Le principal défaut de ce serie premiere, c’est de se plier à une sorte de convention qui se traduit par une compression scénaristique. Tenir en 45 minutes, la présentation des (nombreux) personnages, soumettre leurs motivations doubles, présenter le contexte (la ville), son fonctionnement théorique (l’usine à pain, la police, le restaurant principal), son passé, ses tragédies (lié forcément à l’actualité) et enfin, mettre en route l’intrigue principale. Trop de choses à traiter en peu de temps. Se dégage un sentiment de brouillon permanent, de traitement en surface, d’inconsistance globale et de manque de subtilité. Le trop, ennemie du bien.
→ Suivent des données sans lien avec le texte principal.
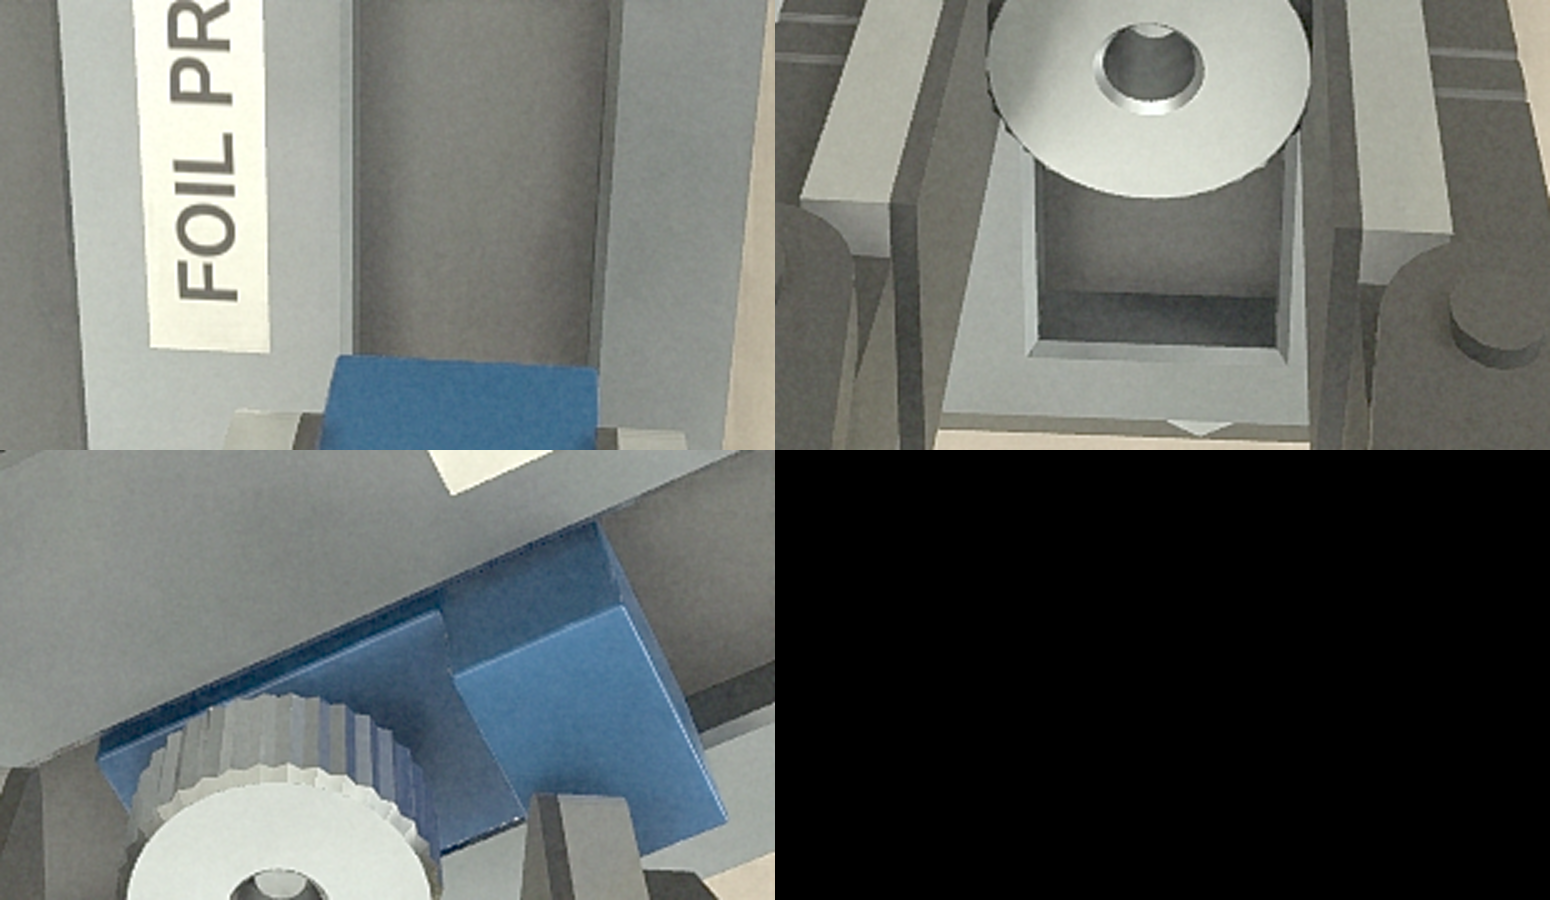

Comme la volonté de produire deux pistes narratives introductrices (le meurtre, la nouvelle venue). Quand une seule aurait permis une progression en douceur, une seconde agit comme un élément perturbateur et déséquilibre la narration. La série rate ainsi dans les grandes largeurs ses préliminaires. Reste une dimension théorique qui pâtit du déséquilibre de la narration, mais révèle un réel potentiel.

Comme Twin Peaks, Happy Town compose avec les stéréotypes. De la conception d’Haplin avec son usine qui surplombe la ville aux différents personnages qui l’habitent, on navigue dans du déjà-vu conceptuel (l’avenir le confirmera ou non). Tout l’intérêt repose sur le facteur manipulateur des auteurs à transgresser les codes, aller au-delà de l’antinomie et proposer un regard à mi-chemin entre la recréation théorique et le post-modernisme.

La principale réussite de ce pilot, c’est d’être parvenue sur un sentiment de vide paradoxal (à cause d’un trop-plein narratif) à créer une dimension alternative conjoncturelle. La suite nous indiquera quelle orientation auront choisi les créatifs, mais ce pilot demeure, malgré tous ses nombreux défauts, un bel objet théorique au potentiel très fort. A ce stade, Happy Town se trouve à un carrefour. Du chemin qu’elle prendra, on pourra déduire qui de Twin Peaks ou Harper’s Island (auquel le show peut faire penser), la série répondra.